In anticipation of the so-called Keynesian rebellion of the late 1930s and 1940s, the two most important parts of economic theory were characteristically labeled “monetary theory” and “price theory.” At present, the equivalent dichotomy is stuck among “macroeconomics” and “microeconomics.” The inspiring force for the change came as of the macro side with modern macroeconomics being far additional overt than old-fashioned monetary theory about variations in income and employment (in addition to the price level). In contrast, no rebellion separates today’s microeconomics from old-fashioned cost theory; one evolved from the other as expected and without important controversy.
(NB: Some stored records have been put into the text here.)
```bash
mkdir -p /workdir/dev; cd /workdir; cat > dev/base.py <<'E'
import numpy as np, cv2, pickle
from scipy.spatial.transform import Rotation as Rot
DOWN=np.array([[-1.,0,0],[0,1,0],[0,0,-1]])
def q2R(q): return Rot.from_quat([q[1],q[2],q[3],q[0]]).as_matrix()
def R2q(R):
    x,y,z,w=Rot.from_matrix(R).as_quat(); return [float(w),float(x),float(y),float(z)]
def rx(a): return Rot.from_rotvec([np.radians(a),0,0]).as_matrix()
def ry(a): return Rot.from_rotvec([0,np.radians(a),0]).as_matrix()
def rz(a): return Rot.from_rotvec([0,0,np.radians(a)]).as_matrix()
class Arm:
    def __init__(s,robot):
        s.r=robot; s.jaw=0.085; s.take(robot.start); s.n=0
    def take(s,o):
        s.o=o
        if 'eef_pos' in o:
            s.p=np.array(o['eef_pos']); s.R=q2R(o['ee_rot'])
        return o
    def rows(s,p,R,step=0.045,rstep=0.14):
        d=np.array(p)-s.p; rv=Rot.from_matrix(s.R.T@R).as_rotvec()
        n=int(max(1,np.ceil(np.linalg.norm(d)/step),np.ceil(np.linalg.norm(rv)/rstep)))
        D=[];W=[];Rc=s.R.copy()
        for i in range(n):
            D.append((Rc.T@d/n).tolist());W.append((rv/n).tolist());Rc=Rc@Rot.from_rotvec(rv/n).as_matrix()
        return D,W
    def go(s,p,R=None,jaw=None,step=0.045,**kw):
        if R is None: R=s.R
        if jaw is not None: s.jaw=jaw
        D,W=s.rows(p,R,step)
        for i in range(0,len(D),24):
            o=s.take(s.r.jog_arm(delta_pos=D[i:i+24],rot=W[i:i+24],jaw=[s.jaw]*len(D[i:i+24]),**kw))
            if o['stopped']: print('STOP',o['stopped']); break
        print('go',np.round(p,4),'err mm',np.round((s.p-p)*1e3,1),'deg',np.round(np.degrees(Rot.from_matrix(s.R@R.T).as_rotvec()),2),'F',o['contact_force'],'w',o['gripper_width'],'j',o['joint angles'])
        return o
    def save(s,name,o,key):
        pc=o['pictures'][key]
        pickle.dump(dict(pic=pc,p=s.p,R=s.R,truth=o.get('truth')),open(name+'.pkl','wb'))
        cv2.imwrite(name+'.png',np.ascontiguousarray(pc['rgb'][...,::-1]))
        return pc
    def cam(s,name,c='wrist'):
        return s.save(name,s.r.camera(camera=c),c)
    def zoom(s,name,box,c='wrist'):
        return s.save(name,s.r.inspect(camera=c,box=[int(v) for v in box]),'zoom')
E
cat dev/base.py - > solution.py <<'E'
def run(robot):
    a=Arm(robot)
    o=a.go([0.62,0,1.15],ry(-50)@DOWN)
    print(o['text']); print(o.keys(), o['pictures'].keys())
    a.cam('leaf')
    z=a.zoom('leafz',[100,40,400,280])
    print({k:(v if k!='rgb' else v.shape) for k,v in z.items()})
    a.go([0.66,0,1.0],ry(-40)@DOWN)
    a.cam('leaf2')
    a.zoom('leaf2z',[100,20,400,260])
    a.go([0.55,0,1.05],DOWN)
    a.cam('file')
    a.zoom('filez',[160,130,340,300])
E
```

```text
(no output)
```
The power of microeconomics comes from the ease of its underlying structure and its close stroke with the real world. In a nutshell, microeconomics has to do among supply and demand and with the means they interact in various markets. Microeconomic analysis moves without problems and painlessly from one topic to another and lies at the center of most of the recognized subfields of economics. Labor economics, for instance, is built largely on the analysis of the supply and demand for labor of many types. The field of industrial organization handles the different mechanisms (monopoly, cartels and different types of aggressive behavior) by which goods and services are sold. International economics worries about the demand and supply of individual traded commodities, in addition to of a country’s exports and imports taken as an entire and the consequent demand for and supply of foreign exchange. Agricultural economics deals with the demand and supply of agricultural products of farmland, farm labor, and the other factors of manufacture involved in agriculture.
Public finance (see public choice) seems at how the government enters the prospect. Conventionally, its focus was on taxes, which repeatedly introduce “wedges” (differences among the price the buyer pays and the price the seller receives) and cause incompetence. More recently, public finance has reached into the expenditure side in addition, attempting to examine (and sometimes actually to measure) the costs and benefits of a variety of government outlays and programs.
Functional welfare economics is the fruition of microeconomics. It handles the costs and benefits of presently about anything—government projects, taxes on commodities, taxes on factors of production (payroll taxes, corporation income taxes), agricultural programs (similar to price supports and acreage controls), tariffs on imports, various forms of industrial organization (like monopoly and oligopoly), foreign exchange controls and various aspects of labor market behavior (similar to minimum wages, the monopoly power of labor unions and so on).
It is hard to envisage a basic course in microeconomics failing to comprise numerous cases and illustrations drawn from all of the fields listed above. This is since microeconomics is so basic. It represents the trunk of the tree from which all the listed subfields have branched.
At the root of the whole thing is supply and demand. It is not at all fantastic to think of these as essentially human characteristics. If human beings are not going to be completely self-sufficient, they will end up producing convinced things that they trade in order to fulfill their demands for other things. The specialty of production and the institutions of trade, commerce and markets long antedated the science of economics. Certainly, one can fairly say that from the very outset the science of economics involved the study of the market forms that arose quite logically (and without any help from economists) out of human behavior. People specialize in what they think they can do most excellent or more existentially, in what heredity, environment, fate and their own volition have brought them to do. They trade their services or the products of their occupation for those produced by others. Markets evolve to organize this sort of trading, and money evolves to act as a generalized unit of account and to make barter redundant.